Soulageants, ces jugements, mais pas seulement. On pourrait en effet croire à une victoire fracassante, sans ombre. En comparaison avec les ordonnances pénales disproportionnées rendues par le MP, ça semble en effet être le jour et la nuit. Et affirmer le contraire pourrait paraître défaitiste, exigeant. Et pourtant, devant le tribunal le jour de la lecture, les réactions étaient mitigées. Il n’y avait pas que de la joie sur les visages. Et ces sentiments perdurent aujourd’hui. Se renforcent même. Non sans raison.
D’abord il y a le fait que ce genre de procès détournent les corps et les esprits des véritables luttes. Que l’énergie à déployer pour s’y préparer ne peut être mise ailleurs. Qu’elle est colossale. Et la longueur des procédures, les peines requises, la charge financière, le vocabulaire juridiques incompréhensible, les montagnes de papier en courrier recommandé, les angoisses face à un sort incertain, etc. Tout veille à décourager. Et pendant ce temps on oublie Holcim et ses désastres. On oublie nos sols qui continuent à se couvrir et se re-couvrir de béton. On oublie que tout se meurt sous une couche grise, terne et froide. Et ce pour ne citer que la dénonciation la plus visible de la ZAD de la Colline. Mais pas le temps de pointer ça (ou d’autres choses) du doigt ni de mettre ces mêmes doigts dans les rouages du système qui permet ces désastres, y a procès.
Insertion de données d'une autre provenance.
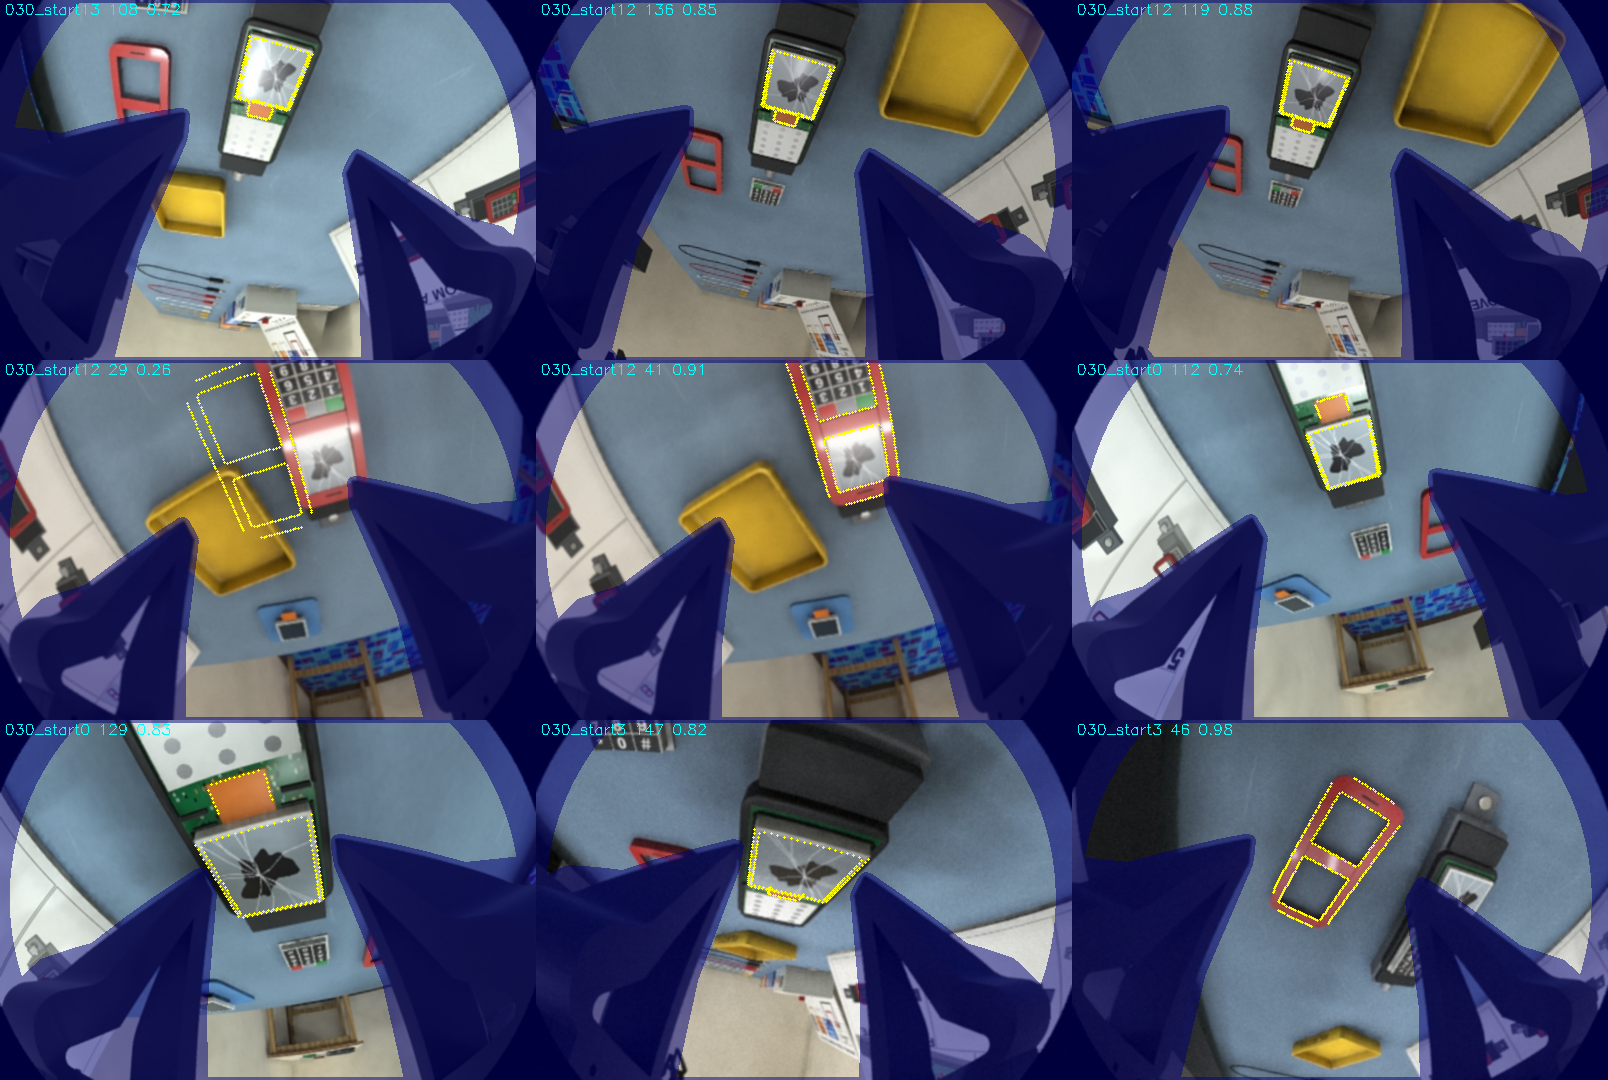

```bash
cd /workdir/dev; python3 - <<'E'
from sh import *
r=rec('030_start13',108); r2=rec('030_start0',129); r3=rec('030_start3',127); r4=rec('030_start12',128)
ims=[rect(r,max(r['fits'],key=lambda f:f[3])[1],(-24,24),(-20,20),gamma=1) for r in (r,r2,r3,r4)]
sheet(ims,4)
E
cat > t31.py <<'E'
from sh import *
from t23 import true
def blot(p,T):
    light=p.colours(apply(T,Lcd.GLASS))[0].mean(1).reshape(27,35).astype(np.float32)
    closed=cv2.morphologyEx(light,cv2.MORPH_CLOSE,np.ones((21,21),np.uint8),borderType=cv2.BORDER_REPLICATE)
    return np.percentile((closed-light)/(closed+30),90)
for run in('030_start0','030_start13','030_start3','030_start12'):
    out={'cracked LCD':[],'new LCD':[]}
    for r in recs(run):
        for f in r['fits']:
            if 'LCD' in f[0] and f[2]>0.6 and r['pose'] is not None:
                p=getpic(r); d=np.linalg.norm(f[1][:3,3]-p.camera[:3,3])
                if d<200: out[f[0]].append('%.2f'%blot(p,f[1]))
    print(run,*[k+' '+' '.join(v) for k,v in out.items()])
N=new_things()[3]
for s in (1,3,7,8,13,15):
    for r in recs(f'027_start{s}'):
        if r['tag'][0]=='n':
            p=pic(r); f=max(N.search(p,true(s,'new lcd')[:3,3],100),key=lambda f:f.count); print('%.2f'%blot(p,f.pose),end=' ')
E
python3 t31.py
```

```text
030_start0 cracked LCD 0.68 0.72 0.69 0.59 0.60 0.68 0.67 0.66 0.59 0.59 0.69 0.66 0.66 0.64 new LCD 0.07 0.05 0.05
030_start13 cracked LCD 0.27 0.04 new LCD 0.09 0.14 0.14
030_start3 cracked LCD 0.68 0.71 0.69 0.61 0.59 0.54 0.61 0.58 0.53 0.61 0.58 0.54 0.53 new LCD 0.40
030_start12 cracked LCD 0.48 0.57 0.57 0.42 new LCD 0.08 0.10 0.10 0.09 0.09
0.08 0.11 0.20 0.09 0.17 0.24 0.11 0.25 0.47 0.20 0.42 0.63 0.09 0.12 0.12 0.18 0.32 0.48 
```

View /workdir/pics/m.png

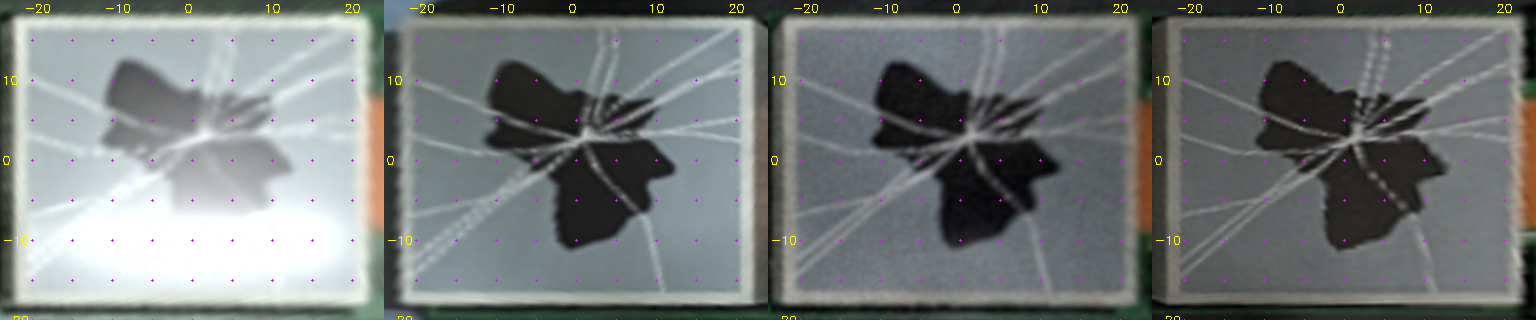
Et autre raison pour garder un arrière-goût amer : malgré les acquittements (ou semi-acquittements), on sent vite que les enjeux restent incompris. Quelle absurdité de retrouver ce camp, notre camp, sur le banc des accuséexs. On comprend que l’arène judiciaire est cloisonnée et n’est pas faite pour remporter des victoires significatives pour nos causes. Dans cette affaire, c’est si flagrant. Les juges ont utilisé ce qu’ils avaient à disposition pour faire tomber les peines disproportionnées et déraisonnées requises par le MP en veillant toutefois à ne pas justifier l’action, à ne pas la légitimer. Parce que bon, quand même, c’était pas légal cette histoire. Et il faudrait pas créer un précédent.
« Tout est politique » on dit. Or, dans un tribunal il faudrait que rien ne le soit. Cottier l’a martelé. Comment faire pour traiter d’une telle affaire sans cet aspect-là ? Comment ne pas juger de manière arbitraire quand on retire ce volet essentiel, quand on refuse d’examiner la raison derrière l’infraction ? Les juges ont adhéré en partie à cette injonction à limiter la réflexion au seul domaine du droit. Résultat : l’état de nécessité c’est non et non. Les conditions posées par le droit suisse ne permettent pas son application. Et les droits humains garantis par le Convention européenne des droits de l’homme comme la liberté de réunion et d’expression pareil. Seule victoire, aussi mince soit elle, les prévenuexs ont bénéficié du mobile honorable, circonstance permettant d’atténuer la peine. Merci, mais on ne s’en contentera pas.